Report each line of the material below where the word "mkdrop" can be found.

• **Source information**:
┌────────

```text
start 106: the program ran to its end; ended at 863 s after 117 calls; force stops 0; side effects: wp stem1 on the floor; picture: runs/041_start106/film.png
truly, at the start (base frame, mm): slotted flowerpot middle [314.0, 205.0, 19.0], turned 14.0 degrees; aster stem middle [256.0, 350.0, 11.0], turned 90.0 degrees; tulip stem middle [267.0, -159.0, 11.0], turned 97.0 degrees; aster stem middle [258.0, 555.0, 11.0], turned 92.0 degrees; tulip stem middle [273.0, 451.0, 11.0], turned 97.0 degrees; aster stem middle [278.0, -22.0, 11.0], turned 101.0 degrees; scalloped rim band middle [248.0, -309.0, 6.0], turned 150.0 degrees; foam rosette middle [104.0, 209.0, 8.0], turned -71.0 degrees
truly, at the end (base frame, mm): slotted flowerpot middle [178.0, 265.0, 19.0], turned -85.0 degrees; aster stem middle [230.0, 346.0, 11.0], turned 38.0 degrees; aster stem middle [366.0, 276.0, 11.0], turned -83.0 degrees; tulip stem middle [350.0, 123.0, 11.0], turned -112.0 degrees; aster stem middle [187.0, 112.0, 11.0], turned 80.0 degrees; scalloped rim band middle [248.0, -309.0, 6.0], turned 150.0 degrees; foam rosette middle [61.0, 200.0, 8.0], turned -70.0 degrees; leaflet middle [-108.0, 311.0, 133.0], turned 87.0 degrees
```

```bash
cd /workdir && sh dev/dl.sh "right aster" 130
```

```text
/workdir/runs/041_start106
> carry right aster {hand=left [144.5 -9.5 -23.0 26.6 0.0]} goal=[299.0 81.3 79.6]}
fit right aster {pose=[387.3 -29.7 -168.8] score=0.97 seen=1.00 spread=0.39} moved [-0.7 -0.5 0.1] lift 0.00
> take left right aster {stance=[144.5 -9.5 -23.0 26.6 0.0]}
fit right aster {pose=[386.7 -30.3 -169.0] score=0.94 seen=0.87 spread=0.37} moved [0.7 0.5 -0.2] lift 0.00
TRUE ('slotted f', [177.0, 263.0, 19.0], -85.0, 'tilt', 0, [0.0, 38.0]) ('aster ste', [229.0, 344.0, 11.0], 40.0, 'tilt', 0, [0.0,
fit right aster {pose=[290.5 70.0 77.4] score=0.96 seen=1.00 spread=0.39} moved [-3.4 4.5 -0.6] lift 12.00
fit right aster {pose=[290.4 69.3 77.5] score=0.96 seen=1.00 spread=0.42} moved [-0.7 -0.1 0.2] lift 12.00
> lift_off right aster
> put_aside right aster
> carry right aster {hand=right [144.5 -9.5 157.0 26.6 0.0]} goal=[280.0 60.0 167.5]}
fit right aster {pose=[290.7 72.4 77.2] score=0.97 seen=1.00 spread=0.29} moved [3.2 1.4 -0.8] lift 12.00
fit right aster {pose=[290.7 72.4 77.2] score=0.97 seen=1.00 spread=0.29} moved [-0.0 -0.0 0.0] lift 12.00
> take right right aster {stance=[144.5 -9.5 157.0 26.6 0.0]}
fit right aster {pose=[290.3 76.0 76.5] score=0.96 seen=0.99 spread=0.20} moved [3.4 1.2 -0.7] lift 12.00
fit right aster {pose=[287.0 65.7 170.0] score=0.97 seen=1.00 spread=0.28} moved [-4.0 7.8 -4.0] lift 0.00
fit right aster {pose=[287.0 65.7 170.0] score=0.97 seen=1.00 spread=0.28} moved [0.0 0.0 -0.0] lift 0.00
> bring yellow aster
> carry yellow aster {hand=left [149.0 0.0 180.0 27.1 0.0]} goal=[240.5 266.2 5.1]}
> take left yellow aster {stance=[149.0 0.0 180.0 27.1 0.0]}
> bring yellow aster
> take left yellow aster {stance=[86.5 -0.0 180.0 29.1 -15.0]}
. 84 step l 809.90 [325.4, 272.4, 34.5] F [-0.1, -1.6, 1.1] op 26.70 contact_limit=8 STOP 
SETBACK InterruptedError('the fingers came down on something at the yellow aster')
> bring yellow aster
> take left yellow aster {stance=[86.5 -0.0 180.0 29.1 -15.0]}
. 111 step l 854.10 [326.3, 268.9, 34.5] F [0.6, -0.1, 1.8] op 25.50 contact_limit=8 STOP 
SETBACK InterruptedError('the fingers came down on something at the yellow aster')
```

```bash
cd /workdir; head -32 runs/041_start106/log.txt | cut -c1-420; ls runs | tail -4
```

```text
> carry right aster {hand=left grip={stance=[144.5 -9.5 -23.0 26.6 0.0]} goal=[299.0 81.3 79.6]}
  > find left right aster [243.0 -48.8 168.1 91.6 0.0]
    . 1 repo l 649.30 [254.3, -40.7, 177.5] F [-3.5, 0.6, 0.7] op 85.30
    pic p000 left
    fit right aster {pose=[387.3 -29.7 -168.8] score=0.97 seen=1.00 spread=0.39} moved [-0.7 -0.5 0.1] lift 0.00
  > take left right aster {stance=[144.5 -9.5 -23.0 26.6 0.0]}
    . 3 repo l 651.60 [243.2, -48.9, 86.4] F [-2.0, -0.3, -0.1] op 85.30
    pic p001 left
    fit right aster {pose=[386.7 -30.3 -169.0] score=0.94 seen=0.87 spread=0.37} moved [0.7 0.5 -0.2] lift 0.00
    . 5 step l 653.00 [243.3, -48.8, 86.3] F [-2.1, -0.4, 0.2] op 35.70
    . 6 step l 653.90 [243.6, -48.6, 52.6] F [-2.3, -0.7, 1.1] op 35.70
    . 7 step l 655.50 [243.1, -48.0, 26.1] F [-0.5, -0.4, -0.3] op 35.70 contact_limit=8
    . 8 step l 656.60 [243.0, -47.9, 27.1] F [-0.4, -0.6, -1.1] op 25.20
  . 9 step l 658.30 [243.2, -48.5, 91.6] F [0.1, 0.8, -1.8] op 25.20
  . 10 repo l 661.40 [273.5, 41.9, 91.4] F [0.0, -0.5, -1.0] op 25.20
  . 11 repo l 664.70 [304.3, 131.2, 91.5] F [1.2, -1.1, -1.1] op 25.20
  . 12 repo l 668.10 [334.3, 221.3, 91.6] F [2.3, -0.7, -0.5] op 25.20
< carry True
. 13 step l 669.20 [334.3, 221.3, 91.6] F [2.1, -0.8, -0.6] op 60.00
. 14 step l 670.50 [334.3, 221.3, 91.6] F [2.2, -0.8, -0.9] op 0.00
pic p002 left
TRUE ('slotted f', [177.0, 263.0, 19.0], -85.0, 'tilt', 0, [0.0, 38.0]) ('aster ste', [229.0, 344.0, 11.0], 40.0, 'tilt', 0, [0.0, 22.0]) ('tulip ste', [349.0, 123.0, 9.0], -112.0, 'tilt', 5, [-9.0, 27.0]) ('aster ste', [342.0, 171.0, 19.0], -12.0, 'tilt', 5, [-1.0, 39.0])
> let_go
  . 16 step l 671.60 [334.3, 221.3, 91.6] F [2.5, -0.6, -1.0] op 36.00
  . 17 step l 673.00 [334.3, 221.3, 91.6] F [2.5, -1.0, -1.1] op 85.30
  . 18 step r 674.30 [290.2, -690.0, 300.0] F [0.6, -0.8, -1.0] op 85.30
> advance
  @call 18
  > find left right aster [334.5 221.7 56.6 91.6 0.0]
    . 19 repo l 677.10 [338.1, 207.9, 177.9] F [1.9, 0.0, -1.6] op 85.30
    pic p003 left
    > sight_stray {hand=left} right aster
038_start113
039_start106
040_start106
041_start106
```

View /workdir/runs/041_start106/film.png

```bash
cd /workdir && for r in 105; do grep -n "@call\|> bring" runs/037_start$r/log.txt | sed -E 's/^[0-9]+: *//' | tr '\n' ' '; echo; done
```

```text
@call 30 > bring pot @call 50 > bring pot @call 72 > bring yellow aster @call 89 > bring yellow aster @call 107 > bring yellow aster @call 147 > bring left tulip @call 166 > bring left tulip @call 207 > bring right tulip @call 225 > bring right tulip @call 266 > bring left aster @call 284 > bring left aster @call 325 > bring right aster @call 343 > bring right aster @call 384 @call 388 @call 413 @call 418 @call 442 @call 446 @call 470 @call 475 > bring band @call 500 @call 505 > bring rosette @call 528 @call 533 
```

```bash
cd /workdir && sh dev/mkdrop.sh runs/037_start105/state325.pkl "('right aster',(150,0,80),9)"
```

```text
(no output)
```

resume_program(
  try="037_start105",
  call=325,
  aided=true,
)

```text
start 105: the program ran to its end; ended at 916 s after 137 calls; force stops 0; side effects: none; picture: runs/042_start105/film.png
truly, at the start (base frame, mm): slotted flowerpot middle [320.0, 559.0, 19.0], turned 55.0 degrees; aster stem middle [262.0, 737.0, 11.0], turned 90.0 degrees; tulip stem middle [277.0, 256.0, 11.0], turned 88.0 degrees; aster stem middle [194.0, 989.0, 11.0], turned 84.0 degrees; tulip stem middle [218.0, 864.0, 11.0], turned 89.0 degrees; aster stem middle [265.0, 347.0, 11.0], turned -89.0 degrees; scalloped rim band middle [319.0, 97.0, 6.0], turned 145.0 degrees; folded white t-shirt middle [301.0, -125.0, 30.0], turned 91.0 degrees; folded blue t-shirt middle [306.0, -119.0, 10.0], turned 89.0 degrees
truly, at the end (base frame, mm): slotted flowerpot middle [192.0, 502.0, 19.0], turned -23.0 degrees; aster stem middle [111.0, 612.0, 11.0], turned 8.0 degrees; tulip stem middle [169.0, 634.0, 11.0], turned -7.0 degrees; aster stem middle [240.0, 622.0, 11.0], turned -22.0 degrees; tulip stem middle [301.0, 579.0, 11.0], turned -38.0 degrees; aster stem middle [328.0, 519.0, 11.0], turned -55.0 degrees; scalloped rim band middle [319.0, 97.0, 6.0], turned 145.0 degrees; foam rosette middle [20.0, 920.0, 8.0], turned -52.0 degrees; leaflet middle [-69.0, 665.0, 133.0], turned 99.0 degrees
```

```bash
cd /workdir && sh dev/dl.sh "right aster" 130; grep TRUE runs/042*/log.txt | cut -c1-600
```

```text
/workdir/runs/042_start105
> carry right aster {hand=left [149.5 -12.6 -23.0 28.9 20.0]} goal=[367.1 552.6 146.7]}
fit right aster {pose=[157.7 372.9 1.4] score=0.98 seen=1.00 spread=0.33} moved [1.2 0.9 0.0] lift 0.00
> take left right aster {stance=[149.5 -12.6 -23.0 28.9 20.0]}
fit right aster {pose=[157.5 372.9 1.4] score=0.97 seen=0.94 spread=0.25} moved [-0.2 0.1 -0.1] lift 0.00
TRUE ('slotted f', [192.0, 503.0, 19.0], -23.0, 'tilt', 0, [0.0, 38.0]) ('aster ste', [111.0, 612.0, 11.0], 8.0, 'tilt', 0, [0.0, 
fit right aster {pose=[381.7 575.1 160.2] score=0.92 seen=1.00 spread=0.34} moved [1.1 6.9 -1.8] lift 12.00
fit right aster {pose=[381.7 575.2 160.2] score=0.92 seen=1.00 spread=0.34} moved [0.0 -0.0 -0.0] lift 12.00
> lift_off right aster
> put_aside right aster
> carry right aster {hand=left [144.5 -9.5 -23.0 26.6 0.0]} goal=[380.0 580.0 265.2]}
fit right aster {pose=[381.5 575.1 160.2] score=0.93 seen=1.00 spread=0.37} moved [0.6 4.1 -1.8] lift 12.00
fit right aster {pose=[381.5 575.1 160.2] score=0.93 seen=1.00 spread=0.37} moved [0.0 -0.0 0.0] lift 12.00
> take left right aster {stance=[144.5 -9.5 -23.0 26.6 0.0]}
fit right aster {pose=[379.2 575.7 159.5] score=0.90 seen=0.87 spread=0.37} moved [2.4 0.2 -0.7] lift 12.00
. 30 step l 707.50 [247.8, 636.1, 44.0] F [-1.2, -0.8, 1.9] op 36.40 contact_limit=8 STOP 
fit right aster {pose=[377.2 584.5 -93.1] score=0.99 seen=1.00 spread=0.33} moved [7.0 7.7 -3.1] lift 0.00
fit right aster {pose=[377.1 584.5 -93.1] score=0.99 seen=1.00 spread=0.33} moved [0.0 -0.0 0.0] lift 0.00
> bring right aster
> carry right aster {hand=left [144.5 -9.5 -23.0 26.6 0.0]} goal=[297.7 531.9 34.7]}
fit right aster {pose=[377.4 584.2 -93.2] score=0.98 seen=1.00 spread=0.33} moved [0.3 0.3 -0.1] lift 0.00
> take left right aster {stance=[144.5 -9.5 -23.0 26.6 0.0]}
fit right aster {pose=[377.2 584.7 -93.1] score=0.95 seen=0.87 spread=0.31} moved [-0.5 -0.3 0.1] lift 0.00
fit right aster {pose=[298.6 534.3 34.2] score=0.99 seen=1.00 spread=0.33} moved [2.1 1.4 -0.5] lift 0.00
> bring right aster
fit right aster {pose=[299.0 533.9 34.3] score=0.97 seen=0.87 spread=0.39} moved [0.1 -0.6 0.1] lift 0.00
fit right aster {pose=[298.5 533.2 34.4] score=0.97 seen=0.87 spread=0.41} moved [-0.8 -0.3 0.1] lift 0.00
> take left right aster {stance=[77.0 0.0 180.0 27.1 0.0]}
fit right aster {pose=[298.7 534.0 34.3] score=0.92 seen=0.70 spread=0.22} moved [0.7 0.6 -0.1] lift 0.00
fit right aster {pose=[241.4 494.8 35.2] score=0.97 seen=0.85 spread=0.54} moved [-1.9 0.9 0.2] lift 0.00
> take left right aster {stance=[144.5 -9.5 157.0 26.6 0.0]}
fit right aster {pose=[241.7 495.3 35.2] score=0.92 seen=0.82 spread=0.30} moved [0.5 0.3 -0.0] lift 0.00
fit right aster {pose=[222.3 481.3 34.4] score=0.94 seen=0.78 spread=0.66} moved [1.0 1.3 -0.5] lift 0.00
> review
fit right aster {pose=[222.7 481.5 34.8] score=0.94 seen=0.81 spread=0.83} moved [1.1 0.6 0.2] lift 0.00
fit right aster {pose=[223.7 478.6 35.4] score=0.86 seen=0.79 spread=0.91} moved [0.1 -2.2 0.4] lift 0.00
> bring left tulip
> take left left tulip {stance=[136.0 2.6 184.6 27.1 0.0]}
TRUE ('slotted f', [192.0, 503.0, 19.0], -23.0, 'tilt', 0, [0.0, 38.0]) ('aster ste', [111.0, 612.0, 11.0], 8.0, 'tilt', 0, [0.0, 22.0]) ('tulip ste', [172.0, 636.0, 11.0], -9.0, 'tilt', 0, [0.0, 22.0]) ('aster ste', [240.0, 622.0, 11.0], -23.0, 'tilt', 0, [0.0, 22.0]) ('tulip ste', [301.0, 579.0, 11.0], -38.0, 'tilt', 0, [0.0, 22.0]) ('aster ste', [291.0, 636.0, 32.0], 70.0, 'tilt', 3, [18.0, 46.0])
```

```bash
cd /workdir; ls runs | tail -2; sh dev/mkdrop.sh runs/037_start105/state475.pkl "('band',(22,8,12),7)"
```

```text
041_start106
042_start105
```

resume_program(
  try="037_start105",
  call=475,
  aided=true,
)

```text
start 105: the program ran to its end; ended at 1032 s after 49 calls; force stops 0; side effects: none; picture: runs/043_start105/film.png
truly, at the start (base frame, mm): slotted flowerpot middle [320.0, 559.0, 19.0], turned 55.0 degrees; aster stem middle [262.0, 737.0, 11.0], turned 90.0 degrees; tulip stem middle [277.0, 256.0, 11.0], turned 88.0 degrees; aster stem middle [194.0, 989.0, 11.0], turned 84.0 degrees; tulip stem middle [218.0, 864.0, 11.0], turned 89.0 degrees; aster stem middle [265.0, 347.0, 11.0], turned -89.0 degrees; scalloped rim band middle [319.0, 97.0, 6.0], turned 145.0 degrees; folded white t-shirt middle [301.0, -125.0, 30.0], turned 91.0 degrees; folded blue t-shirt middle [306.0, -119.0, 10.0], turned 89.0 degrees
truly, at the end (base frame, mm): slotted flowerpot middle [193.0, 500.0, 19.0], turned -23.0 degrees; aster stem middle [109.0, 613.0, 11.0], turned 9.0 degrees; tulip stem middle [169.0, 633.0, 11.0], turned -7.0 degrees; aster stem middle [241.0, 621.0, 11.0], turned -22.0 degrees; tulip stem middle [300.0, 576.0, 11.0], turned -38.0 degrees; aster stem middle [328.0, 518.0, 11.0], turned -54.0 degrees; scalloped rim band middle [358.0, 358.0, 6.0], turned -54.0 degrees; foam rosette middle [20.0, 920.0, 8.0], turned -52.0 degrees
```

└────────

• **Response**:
cd /workdir && sh dev/mkdrop.sh runs/037_start105/state325.pkl "('right aster',(150,0,80),9)"
cd /workdir; ls runs | tail -2; sh dev/mkdrop.sh runs/037_start105/state475.pkl "('band',(22,8,12),7)"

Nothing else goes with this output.